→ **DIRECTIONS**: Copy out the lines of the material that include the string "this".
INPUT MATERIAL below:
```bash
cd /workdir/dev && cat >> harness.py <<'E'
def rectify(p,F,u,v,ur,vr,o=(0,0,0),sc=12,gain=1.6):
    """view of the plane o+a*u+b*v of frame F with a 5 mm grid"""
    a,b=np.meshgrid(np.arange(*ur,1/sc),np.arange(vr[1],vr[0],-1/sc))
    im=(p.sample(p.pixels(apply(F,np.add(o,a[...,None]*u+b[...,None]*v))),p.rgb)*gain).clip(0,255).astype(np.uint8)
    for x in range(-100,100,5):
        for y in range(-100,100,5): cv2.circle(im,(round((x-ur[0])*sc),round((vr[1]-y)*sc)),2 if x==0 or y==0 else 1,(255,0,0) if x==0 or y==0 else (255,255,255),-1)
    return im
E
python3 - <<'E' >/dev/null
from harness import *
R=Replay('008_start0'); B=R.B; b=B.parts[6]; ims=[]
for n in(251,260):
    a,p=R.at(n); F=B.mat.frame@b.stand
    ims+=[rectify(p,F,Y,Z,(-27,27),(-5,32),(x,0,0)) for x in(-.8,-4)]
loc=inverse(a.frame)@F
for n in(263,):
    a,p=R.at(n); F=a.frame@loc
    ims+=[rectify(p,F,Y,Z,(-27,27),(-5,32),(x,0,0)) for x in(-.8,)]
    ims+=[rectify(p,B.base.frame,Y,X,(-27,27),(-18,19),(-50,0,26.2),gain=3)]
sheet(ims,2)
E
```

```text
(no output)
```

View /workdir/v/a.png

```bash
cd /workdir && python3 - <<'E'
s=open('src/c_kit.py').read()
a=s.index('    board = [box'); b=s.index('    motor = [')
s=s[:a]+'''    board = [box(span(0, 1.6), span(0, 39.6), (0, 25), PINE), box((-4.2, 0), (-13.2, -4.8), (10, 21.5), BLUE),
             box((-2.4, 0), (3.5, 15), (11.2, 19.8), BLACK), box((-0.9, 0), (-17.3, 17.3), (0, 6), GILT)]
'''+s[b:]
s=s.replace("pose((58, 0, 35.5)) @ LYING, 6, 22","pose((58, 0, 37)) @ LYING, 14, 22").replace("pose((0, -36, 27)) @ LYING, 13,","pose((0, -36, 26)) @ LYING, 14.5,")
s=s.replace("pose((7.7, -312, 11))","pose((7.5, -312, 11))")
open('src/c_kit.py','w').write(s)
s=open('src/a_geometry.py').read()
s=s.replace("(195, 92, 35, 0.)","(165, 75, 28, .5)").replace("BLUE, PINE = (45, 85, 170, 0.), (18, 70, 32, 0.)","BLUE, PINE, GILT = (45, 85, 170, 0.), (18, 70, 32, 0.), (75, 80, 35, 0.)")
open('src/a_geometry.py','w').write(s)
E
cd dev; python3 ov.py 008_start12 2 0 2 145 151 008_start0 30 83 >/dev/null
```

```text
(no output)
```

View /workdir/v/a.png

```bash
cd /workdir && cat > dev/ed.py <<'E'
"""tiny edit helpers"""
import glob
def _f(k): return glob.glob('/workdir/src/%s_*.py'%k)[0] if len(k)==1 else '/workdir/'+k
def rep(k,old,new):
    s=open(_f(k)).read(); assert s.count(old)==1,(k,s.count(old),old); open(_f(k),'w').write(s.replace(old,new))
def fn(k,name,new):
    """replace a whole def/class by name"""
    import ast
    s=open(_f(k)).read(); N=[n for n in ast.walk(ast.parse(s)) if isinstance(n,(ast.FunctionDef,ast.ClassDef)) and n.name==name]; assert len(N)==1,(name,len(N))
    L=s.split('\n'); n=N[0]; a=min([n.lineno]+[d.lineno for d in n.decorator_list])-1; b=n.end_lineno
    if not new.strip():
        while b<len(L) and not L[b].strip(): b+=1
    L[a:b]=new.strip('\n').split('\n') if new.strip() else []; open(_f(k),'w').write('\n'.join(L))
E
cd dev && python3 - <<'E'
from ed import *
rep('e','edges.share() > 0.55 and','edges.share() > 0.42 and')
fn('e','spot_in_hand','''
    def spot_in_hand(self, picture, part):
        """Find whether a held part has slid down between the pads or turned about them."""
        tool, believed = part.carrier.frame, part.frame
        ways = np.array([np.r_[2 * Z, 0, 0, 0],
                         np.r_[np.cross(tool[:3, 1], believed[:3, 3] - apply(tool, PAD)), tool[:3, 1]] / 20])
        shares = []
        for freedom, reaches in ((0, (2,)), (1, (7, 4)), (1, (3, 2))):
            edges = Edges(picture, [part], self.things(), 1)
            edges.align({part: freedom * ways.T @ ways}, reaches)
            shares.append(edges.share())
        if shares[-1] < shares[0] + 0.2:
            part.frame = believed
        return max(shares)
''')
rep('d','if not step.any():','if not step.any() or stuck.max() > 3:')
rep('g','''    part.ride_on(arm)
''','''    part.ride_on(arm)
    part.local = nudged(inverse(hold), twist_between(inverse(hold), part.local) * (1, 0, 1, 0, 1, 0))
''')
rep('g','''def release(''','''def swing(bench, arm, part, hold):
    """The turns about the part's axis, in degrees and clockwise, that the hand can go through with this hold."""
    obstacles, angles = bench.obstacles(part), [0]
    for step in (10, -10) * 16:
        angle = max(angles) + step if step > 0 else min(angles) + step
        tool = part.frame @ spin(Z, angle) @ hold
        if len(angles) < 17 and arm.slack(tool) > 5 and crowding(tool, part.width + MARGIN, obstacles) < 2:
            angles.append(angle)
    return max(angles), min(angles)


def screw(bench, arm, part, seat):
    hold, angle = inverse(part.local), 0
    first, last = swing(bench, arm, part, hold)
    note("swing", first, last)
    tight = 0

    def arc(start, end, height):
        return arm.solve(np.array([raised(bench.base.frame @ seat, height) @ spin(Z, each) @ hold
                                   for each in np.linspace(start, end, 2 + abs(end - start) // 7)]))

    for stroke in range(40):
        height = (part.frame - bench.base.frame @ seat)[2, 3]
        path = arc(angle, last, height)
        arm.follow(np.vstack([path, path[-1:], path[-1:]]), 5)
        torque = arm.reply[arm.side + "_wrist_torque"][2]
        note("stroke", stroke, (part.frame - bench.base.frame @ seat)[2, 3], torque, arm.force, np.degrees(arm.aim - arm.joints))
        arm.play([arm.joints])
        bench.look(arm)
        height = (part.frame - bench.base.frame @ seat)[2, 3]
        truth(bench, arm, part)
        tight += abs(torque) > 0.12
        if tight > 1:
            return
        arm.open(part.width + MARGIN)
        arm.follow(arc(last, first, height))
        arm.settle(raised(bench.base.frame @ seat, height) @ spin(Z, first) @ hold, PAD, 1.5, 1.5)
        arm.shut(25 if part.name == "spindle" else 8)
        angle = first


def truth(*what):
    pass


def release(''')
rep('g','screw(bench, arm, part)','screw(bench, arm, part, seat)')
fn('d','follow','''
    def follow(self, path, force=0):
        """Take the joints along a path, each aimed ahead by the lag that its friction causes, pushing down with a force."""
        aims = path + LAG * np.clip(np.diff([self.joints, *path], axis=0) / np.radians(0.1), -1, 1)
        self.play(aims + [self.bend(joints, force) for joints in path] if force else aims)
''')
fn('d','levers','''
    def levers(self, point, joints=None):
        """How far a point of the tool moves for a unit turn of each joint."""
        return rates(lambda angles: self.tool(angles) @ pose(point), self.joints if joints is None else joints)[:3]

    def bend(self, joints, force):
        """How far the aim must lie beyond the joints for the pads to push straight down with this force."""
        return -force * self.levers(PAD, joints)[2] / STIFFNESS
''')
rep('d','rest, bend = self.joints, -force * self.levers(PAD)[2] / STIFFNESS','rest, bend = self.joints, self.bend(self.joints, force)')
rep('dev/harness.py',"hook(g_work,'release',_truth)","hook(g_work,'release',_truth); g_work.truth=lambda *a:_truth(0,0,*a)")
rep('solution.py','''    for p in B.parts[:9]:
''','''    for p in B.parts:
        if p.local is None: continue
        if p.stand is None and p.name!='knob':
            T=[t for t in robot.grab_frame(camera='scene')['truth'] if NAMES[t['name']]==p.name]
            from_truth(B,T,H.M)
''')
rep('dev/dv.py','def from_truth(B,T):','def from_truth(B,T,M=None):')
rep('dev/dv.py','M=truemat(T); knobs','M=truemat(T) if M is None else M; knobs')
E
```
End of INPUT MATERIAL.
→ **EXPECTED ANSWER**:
    """The turns about the part's axis, in degrees and clockwise, that the hand can go through with this hold."""
        """How far the aim must lie beyond the joints for the pads to push straight down with this force."""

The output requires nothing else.